3. Can plants think? Have you ever thought about how complex plants are? Can they actually think like we do? Watch this asapScience video and learn how plants think.

4. This sea creature breathes through its butt: Is it a fuzzy sock? An overripe banana? A moldy tube of toothpaste? No! In fact, it’s a humble sea cucumber: a brainless, fleshy form surrounding a digestive tract, and bookended by a mouth and an anus. And while it might look odd, its daily toil paves the way for entire ecosystems to thrive. Cella Wright journeys to the bottom of the ocean to explore the lives of these sausage-shaped wonders.

5. The bug that poops candy: Aphids can reproduce incredibly fast: they can make 20 new generations within a single season. And that means lots of poop. Some aphid populations can produce hundreds of kilograms of poop per acre— making them some of the most prolific poopers on the planet. We know this poop as the sweet, syrupy liquid called honeydew. George Zaidan explores the wonderfully weird life of an aphid.

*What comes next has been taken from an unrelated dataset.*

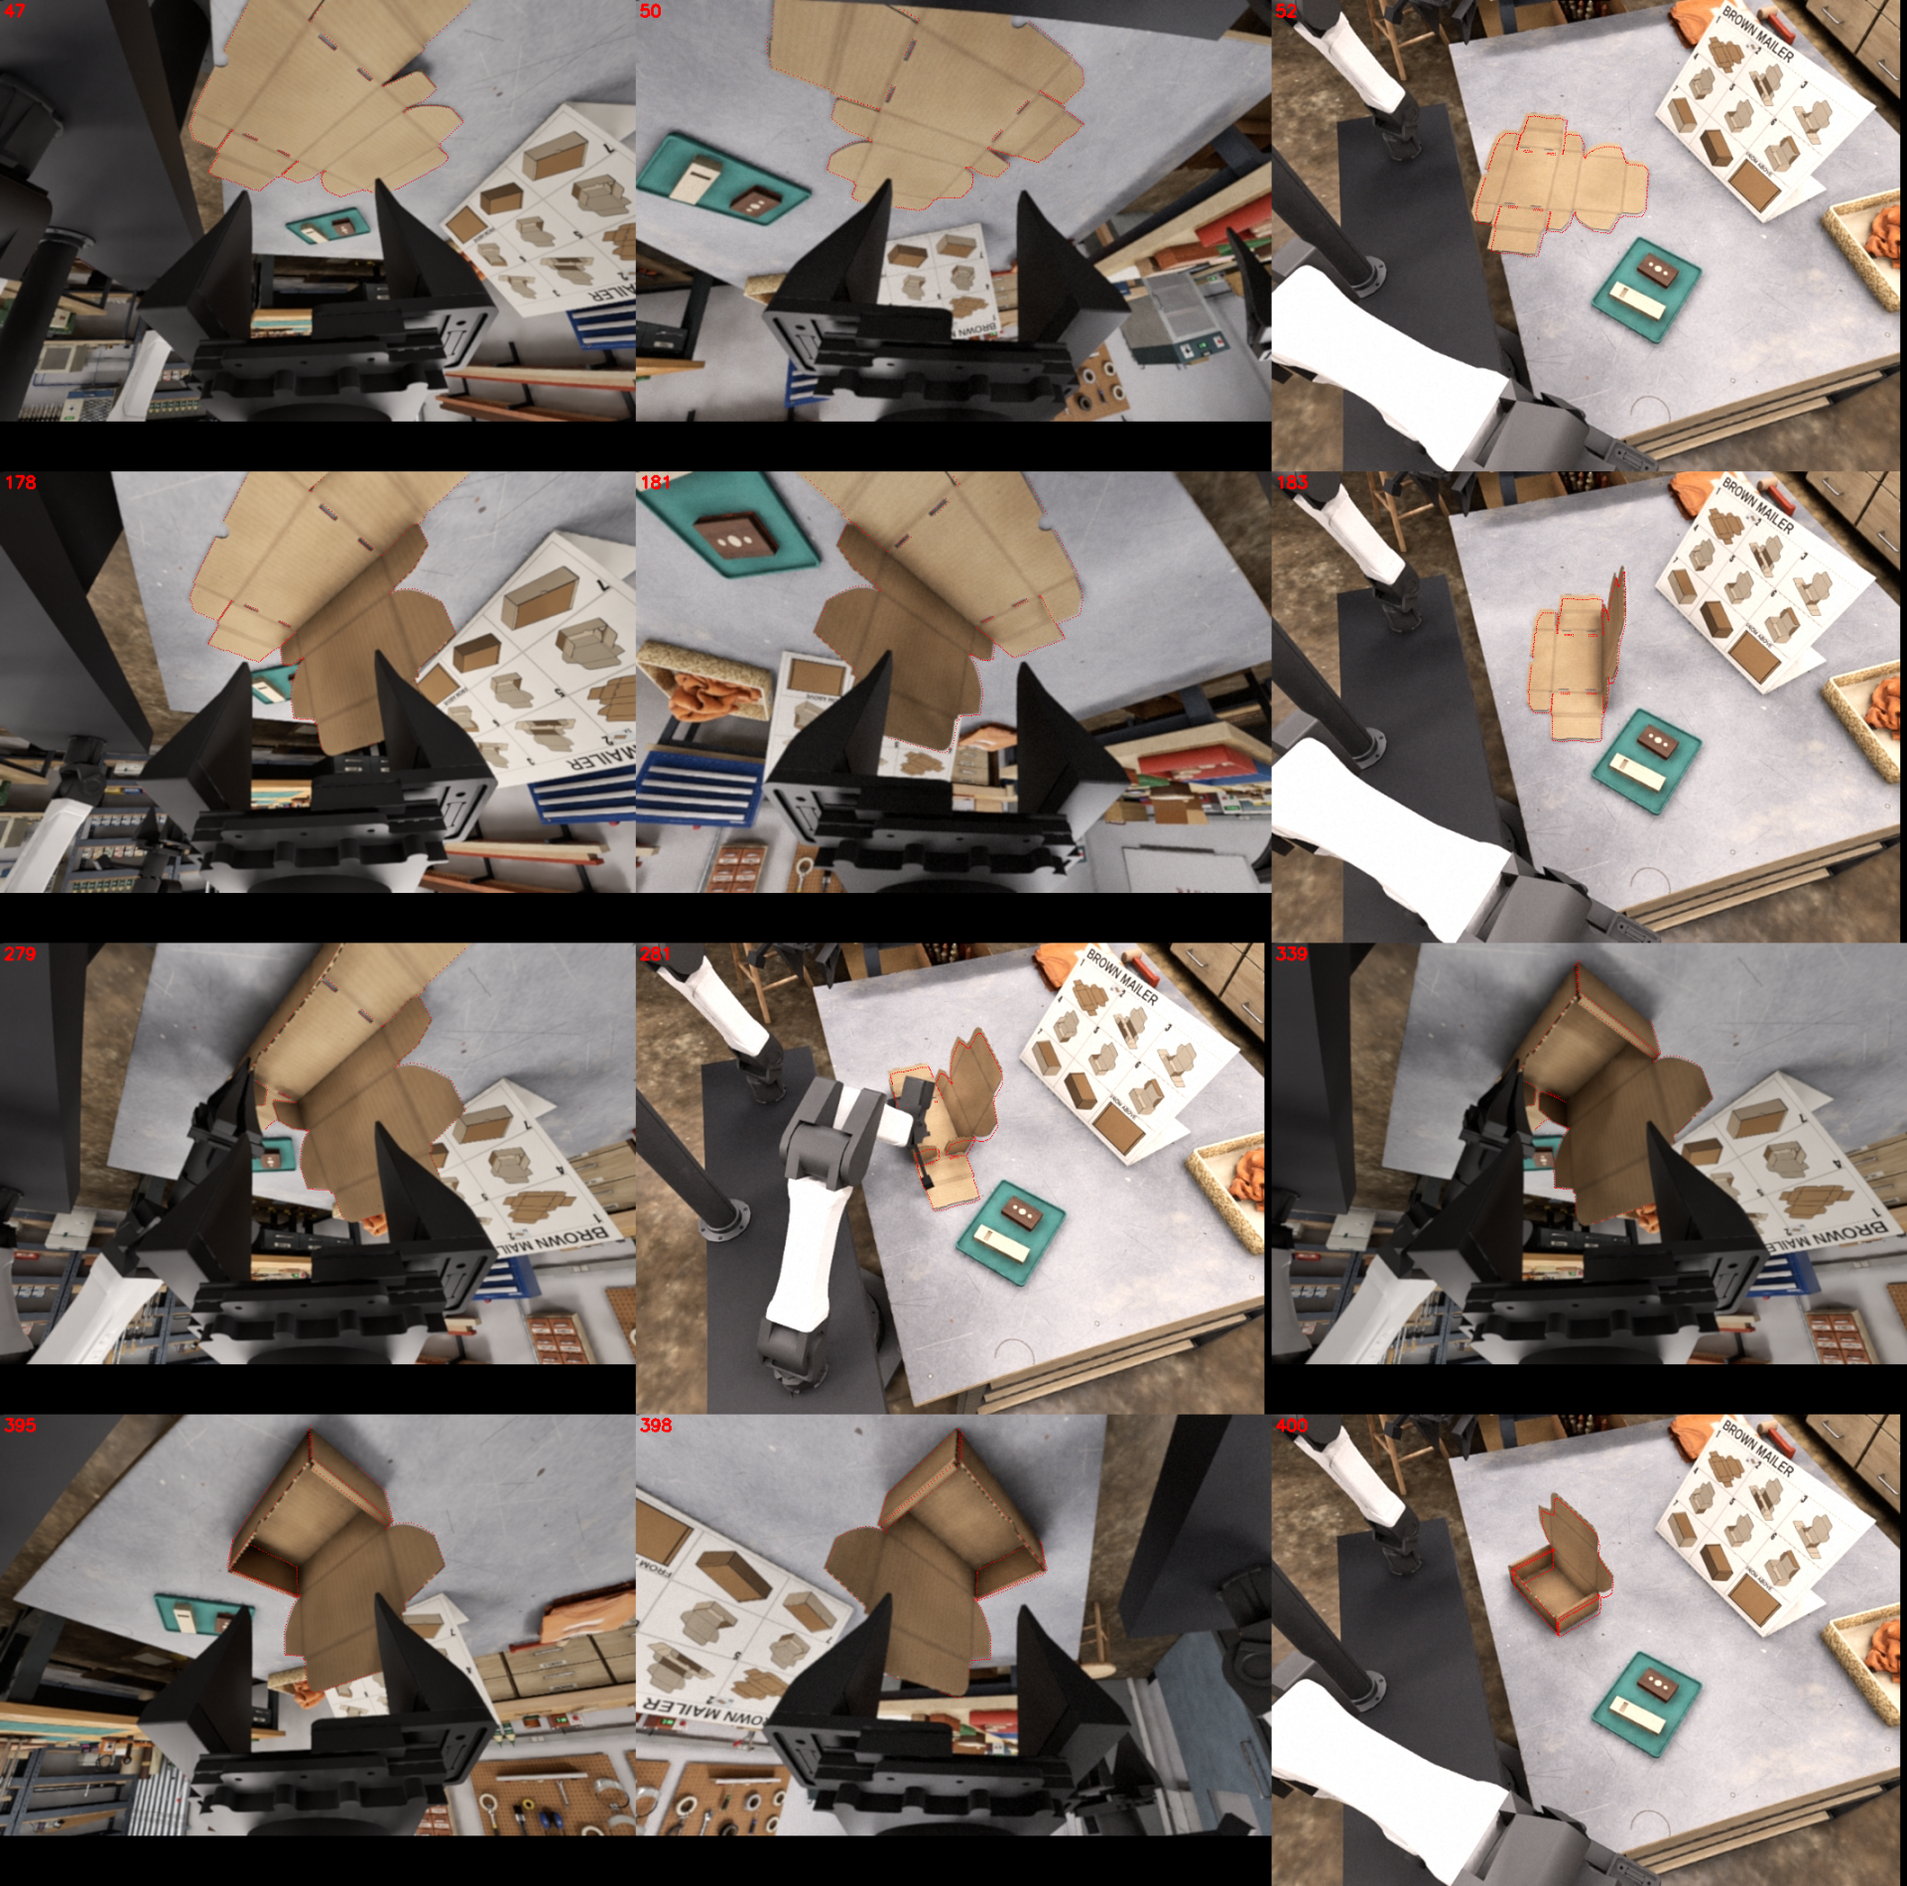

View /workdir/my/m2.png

6. Make your own secret ink! Chemical reactions occur all around us, but they only occur under particular circumstances. What causes a chemical reaction? What must be present for a chemical reaction to occur? Let’s find out together!

7. How the world’s longest underwater tunnel was built: Flanked by two powerful nations, the English Channel has long been one of the world’s most important maritime passages. Yet for most of its history, crossing was a dangerous prospect. Engineers proposed numerous plans for spanning the gap, including a design for an underwater passage more than twice the length of any existing tunnel. Alex Gendler details the creation of the Channel Tunnel.